There has been something of a eucharistic theme to my writing lately. One of the first pieces I wrote for this newsletter was on Paul’s absolutely not Zwinglian theology of the eucharist as pneumatic food and drink; later, I detailed some options for reforming the Novus Ordo to be a real liturgical culture for Latin-rite Catholics; and more recently, I advocated for the restoration of the eucharistia to its original form as an Agape Feast, synthesizing its aboriginal practice with the ritual practices of later antique and medieval Christians along the way. Throughout these entries, it has not been possible to avoid the existential connection between the eucharistic feast and the ordines of episkopos, presbyteros, and diakonos as they gradually evolved, only achieving the shape with which we are familiar in the late third century. It now seems unavoidable to me to also address the question, hinted at in some of these entries: what theological grounds are there for the restriction of these ordines to men, which is not other than to ask: what is the connection of women to the Eucharist?
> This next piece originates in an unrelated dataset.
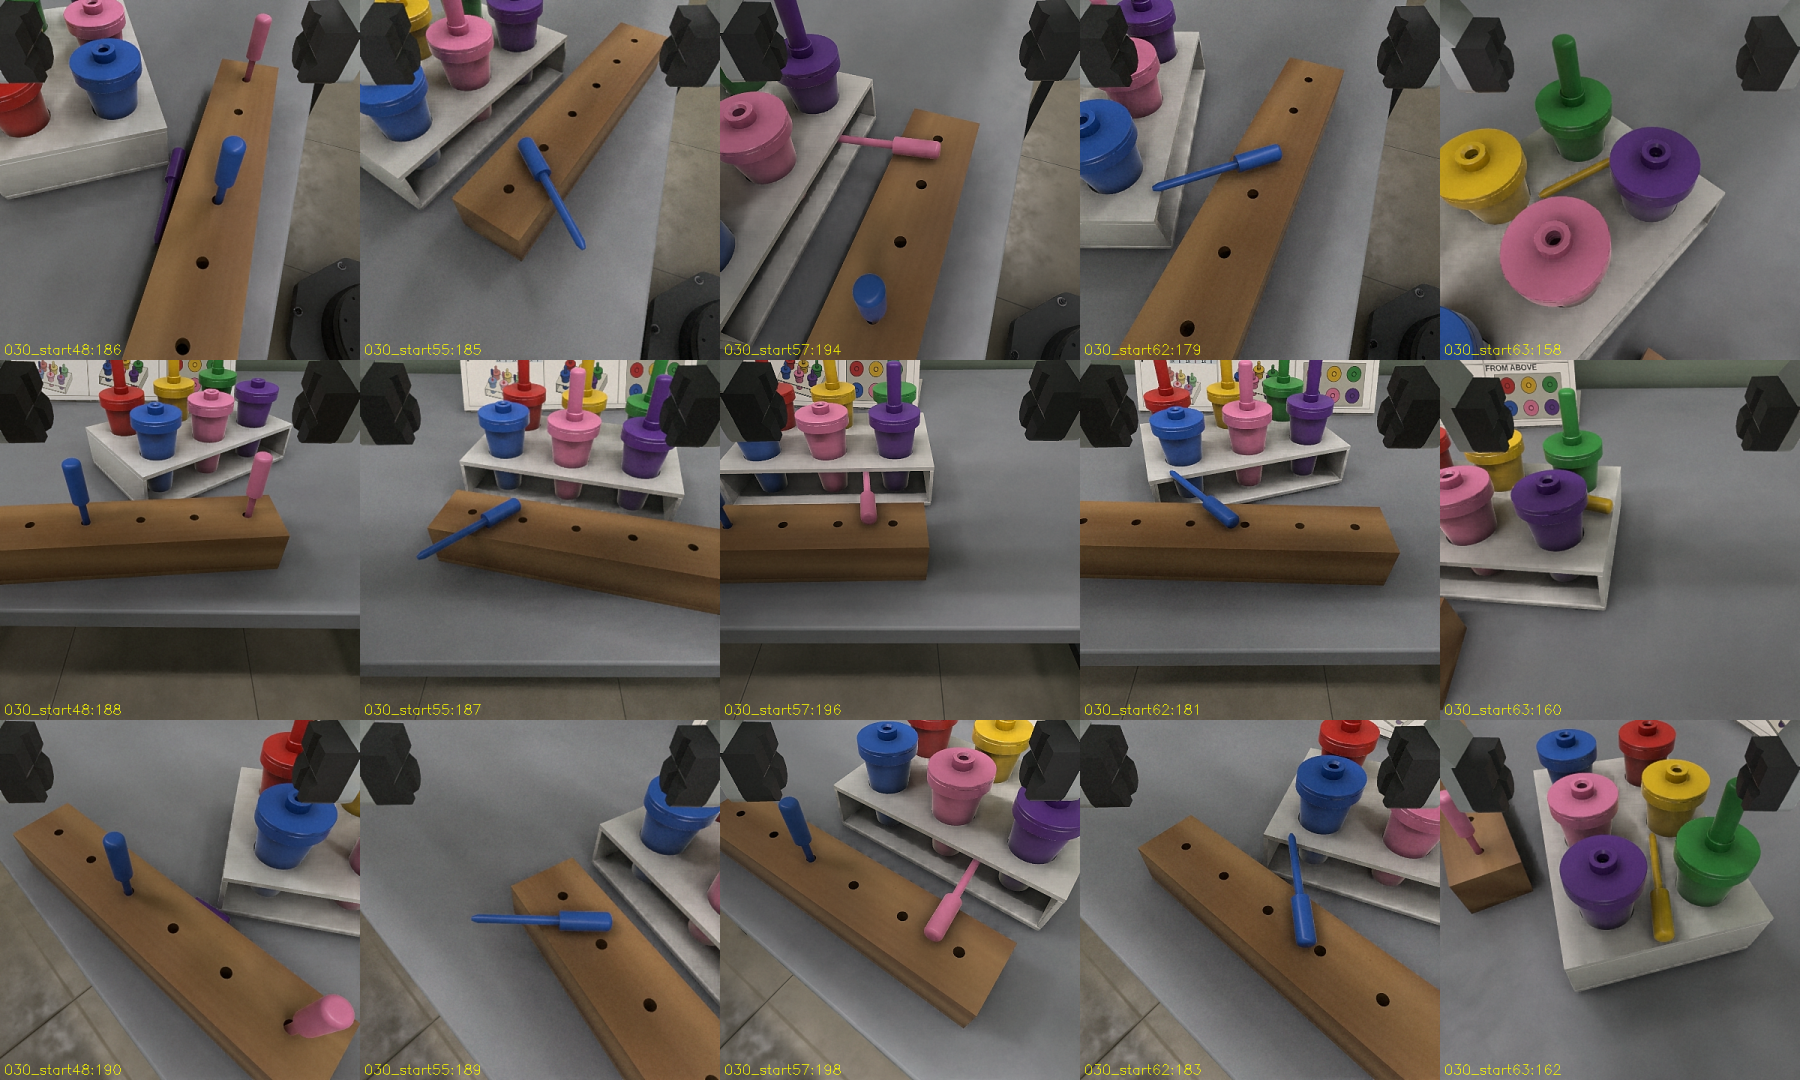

To get our bearings straight, I argued here that sex and gender as we normally experience them—that is, separation and deprivation enfleshed and inculturated as inequality and oppression—is, at least according to several of the major intellectual resources of Early Judaism and Christianity, not fundamental to human nature and an economic response of God’s creative energies to the metaphysical consequences of the human fall. That is not to say—and I should write something else sometime clarifying this, which Mackenzie Amara helped me to see—that there is no archetypal value to masculinity and femininity, which as spiritual geniuses seem to me inescapable and ubiquitous, and therefore in some sense iconographically and sometimes idolatrously inscribed into our flesh. There is not one eucharistic theology for women and another for men, because sexed, gendered existence is not the baptismal life in Christ which permits us eucharistic access (Gal 3:28). In the world, our biological sex and the social roles associated with it, whether we passively submit to them or we actively exercise our agency over these things by way of affirmation or negation, prescribe a particular means by which we allow masculine and feminine archetypes to flow through us; it is not so at the mensa.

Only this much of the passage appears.